CHICAGO: The Sarah Siddons Society has announced that it will present its 2025 award to Tony-winning actress Beth Leavel, whose Broadway credits include Stephen Sondheim’s Old Friends, The Prom, The Drowsy Chaperone, Baby It’s You!, Lempicka, Bandstand, Elf, Mamma Mia!, Young Frankenstein, 42nd Street, Crazy For You, The Civil War, Show Boat, and others. This award is presented to an individual who has achieved outstanding artistic achievement in theatre. Leavel will be honored at a benefit on Monday, Nov. 17 at the Arts Club of Chicago. The evening’s program will include musical selections from Leavel’s most memorable shows, performed by Chicago theatre artists and directed by Chistopher Pazdernik, with music direction by Beckie Menzie. The evening, hosted by NBC 5 Chicago features reporter LeeAnn Trotter, will also include the induction of the 2025 Sarah Siddons Society scholarship recipients. All proceeds benefit the Sarah Siddons Society scholarship program for theatre students at Chicago-area universities.

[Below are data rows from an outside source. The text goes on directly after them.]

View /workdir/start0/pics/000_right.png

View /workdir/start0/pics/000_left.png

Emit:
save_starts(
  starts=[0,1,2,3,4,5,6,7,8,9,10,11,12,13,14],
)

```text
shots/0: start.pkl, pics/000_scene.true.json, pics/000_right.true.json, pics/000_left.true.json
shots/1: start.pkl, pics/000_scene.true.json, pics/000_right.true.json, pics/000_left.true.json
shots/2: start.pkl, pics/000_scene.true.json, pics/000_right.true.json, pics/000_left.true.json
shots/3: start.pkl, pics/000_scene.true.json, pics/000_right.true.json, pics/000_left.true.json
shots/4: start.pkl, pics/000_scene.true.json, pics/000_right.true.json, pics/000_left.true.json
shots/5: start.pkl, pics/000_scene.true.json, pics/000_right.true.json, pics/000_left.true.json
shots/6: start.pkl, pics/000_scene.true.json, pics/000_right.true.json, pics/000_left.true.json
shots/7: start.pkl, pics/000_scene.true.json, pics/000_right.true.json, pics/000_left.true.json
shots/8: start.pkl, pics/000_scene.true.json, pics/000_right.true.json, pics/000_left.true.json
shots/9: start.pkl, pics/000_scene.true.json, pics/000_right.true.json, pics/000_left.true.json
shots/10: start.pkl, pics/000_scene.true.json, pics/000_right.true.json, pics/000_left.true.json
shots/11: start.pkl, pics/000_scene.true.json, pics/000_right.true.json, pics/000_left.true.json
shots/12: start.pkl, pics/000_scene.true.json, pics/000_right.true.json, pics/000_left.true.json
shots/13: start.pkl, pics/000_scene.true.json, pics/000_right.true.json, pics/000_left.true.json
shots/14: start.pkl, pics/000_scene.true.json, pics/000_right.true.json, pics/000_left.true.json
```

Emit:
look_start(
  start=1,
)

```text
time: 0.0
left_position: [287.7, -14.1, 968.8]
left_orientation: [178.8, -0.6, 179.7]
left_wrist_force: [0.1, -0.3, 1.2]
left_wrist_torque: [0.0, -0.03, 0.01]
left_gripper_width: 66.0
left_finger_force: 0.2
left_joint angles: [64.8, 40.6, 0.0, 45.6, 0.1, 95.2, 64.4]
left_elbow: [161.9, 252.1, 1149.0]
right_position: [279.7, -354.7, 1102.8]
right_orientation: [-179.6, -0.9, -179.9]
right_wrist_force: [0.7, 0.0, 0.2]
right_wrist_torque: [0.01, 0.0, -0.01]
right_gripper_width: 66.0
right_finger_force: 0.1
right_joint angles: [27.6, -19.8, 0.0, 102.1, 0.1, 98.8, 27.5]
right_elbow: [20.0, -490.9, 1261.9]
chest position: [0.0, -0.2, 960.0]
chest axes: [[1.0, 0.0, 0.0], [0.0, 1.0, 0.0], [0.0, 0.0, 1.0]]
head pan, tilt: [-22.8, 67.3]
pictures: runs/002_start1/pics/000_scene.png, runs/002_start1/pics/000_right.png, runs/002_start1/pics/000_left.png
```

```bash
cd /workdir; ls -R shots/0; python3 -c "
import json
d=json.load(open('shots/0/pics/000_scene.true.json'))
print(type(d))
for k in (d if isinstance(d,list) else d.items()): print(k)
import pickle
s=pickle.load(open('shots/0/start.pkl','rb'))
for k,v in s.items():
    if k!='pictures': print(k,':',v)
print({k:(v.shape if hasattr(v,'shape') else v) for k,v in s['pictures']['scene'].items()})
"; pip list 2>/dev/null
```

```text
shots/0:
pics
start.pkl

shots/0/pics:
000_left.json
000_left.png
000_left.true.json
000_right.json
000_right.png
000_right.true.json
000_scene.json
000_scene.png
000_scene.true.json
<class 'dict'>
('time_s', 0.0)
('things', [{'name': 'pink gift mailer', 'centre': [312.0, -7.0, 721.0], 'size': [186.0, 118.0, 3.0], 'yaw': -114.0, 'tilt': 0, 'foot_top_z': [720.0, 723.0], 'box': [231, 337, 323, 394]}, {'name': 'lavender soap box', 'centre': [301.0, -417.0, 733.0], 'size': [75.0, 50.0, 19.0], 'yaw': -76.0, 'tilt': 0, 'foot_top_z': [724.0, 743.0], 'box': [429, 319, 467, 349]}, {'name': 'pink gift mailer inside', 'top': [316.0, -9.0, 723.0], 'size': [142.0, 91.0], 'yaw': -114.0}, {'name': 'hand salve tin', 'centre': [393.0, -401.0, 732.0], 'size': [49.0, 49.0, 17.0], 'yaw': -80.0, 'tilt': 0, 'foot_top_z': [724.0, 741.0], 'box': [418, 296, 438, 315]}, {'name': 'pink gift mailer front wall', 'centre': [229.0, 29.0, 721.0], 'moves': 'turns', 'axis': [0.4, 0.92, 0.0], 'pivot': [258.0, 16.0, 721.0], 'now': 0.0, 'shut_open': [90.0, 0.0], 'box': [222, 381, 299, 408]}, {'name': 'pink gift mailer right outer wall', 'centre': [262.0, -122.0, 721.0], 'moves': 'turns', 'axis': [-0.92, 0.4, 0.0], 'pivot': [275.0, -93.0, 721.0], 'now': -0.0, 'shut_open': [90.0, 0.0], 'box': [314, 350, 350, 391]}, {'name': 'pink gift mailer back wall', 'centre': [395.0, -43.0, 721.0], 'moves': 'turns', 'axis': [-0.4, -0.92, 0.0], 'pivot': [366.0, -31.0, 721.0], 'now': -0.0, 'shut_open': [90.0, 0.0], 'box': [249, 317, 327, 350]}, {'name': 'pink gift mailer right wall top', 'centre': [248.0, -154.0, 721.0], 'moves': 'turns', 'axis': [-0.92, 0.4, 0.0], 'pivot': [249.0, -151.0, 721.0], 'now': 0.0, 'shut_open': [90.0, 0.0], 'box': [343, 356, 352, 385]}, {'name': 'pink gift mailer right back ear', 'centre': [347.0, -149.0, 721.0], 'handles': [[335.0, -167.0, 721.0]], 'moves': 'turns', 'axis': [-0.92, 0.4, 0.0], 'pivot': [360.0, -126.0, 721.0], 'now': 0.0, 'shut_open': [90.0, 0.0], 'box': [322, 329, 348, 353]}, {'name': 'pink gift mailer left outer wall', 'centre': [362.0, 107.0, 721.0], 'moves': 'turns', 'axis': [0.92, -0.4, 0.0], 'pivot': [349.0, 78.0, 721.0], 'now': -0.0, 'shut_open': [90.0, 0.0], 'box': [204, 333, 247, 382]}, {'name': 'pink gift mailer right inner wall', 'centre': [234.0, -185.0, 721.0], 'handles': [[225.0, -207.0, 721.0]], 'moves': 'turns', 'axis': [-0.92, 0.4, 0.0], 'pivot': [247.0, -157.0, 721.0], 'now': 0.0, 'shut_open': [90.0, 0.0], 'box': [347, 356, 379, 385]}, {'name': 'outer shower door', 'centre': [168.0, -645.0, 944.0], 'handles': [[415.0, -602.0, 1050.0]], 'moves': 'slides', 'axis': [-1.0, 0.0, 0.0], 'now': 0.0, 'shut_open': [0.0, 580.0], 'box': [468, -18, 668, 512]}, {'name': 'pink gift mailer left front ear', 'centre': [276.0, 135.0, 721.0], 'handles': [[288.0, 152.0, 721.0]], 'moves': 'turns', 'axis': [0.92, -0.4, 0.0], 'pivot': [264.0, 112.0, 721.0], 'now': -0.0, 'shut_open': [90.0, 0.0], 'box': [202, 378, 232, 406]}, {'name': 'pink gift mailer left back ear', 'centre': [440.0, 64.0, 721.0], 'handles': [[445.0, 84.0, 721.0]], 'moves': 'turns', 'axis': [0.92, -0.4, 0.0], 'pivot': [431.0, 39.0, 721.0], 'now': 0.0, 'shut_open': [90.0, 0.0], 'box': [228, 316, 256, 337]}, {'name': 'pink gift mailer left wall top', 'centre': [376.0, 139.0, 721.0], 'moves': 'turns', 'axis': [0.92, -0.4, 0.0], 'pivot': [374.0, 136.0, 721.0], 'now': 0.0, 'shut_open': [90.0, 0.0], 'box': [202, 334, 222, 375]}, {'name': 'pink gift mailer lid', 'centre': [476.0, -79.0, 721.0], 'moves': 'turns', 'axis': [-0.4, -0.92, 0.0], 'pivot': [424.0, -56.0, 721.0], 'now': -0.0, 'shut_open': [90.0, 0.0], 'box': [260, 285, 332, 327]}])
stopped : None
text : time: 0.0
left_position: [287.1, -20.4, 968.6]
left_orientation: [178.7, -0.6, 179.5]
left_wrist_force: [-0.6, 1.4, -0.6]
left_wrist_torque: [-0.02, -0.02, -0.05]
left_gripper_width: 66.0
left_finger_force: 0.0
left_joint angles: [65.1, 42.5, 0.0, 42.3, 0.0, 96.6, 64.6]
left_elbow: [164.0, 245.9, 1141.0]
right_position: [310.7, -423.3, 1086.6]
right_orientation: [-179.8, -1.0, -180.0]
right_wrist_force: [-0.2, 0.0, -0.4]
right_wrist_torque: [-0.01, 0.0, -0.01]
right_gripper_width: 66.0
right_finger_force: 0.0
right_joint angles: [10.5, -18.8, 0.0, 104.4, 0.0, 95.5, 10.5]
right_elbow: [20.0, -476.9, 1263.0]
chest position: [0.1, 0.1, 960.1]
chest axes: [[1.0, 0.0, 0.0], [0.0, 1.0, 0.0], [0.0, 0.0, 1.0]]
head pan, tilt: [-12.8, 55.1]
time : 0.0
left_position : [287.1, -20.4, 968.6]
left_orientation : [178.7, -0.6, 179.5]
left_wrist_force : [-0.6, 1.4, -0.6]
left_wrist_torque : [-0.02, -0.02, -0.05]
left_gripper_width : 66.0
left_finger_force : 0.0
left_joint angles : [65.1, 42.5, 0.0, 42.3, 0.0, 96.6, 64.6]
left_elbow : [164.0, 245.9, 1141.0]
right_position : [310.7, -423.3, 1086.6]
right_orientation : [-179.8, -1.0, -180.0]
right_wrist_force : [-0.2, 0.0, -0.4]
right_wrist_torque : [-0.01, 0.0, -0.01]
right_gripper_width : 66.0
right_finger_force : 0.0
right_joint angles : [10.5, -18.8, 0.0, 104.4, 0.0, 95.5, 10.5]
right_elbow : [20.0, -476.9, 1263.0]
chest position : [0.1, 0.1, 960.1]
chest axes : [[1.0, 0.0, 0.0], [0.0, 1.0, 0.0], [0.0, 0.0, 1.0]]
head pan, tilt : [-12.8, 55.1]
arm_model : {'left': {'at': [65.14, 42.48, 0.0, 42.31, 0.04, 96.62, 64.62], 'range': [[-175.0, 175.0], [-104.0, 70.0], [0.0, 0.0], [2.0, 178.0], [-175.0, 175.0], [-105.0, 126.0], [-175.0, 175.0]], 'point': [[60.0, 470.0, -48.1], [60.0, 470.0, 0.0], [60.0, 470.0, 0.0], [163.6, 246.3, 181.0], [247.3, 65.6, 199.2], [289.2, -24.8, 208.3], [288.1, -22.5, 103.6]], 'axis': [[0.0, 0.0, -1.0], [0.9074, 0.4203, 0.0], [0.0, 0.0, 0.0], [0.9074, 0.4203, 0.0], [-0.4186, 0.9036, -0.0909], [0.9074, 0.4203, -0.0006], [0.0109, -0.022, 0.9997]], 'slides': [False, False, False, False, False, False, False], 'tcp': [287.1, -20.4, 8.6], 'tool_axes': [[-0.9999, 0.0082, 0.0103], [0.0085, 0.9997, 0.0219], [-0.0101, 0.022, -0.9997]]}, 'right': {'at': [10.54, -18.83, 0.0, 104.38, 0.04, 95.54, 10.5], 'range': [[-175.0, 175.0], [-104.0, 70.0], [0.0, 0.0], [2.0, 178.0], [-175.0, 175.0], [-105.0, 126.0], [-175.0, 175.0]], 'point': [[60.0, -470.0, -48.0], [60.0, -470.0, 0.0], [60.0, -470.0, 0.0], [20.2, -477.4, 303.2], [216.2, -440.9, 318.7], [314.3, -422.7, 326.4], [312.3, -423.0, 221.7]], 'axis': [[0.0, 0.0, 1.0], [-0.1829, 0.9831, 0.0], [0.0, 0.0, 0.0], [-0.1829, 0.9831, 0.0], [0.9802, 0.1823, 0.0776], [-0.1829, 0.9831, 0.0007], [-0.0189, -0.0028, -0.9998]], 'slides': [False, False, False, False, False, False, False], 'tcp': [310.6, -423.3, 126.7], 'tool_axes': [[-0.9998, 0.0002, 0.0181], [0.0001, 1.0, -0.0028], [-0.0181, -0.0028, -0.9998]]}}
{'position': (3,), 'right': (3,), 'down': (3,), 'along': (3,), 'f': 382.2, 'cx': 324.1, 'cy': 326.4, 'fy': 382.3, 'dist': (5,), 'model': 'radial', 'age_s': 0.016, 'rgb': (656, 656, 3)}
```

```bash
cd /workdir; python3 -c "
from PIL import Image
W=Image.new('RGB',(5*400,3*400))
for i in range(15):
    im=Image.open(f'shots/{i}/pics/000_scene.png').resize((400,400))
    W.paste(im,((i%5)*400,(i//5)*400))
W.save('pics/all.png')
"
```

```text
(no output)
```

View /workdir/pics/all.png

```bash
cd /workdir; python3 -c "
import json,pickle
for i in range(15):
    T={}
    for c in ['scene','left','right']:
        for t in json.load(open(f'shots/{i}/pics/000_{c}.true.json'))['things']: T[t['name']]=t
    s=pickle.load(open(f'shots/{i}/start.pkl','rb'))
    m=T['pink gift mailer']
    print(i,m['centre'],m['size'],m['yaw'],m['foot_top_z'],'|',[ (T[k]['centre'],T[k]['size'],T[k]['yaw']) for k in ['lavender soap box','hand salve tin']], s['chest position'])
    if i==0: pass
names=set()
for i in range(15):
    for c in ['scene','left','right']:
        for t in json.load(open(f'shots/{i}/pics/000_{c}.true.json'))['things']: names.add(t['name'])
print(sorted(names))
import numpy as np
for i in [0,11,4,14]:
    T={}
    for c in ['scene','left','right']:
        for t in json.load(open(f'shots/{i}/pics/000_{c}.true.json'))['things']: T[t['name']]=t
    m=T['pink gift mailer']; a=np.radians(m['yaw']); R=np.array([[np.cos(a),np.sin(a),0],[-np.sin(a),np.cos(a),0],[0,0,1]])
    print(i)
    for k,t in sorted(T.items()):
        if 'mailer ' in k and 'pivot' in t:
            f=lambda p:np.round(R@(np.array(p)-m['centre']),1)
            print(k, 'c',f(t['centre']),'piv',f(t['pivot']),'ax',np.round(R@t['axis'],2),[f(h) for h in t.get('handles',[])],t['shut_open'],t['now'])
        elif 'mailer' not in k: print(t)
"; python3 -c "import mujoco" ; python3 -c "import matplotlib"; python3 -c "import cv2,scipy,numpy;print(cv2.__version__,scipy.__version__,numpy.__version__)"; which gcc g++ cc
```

NEW YORK CITY: The Designers Lighting Forum New York (DLFNY) has announced the recipients of its 2025 ICON Awards, which includes theatrical lighting designer Jules Fisher, who is a founding member of Fisher Marantz Stone. He will be honored at the Beacon Awards ceremony on Oct. 29. ICONs are individuals, firms, or companies worthy of veneration for their commitment to advancing the impact of lighting within built environment and their commitment to the greater New York metro design community.


SAN FRANCISCO: PlayGround has announced its 2025-26 Producing Fellows, a vibrant and diverse class of four next-generation theatre leaders, who will work in San Francisco/the Bay Area, Los Angeles, New York, and Chicago. They are Juliana Morgado Britos, a New York-based director/producer/designer who recently graduated from Brown University; Devin A. Cunningham, a multi-hyphenate theatrical storyteller from Oakland, California who serves as the co-associate artistic director at the African American Shakespeare Company; Jordan Maria Don, an actor, director, and producer who splits her time between Los Angeles and the Bay Area; and Donnalesly Fondjo, an actor, singer, dancer, choreographer, and educator who recently graduated from Ithaca College. They will work part-time with PlayGround’s full artistic staff and national producing teams to develop their skills in theatre production.


NEW YORK CITY: New Dramatists has announced additions to its resident playwright company for the 2025-26 season with its Princess Grace Fellowship recipient, Zoë Rhulen. She is a Colorado-grown, New York-based playwright. Her writing is motivated by wildness, myths, monsters, food, and sexuality.  She won the Princess Grace Award in Playwriting for her play Dirt.


ELLICOTT CITY, MD.: Howard County executive Calvin Ball and Howard County Arts Council (HCAC) executive director Coleen West have awarded the Chesapeake Shakespeare Company (CSC) and Baltimore Center Stage each with a $12,500 one-time arts grant, made possible through a partnership between the Howard County government and HCAC. The Baltimore Supplemental Arts Grant is available to Baltimore City arts and cultural organizations receiving operating funding during FY2025. It provides programmatic support and supplemental funding to regional arts organizations impacted by federal government funding cuts so they can continue operations, programs, and outreach to Howard County.


ATLANTA: The Alliance Theatre has announced its 2025-26 Spelman Leadership interns: Nina Cajuste and Taylor Mills. Both study theatre at Spelman College. As interns, they will be immersed in various departments at the Alliance and learn from working professionals in arts administration, theatre management, marketing, development, education, and production.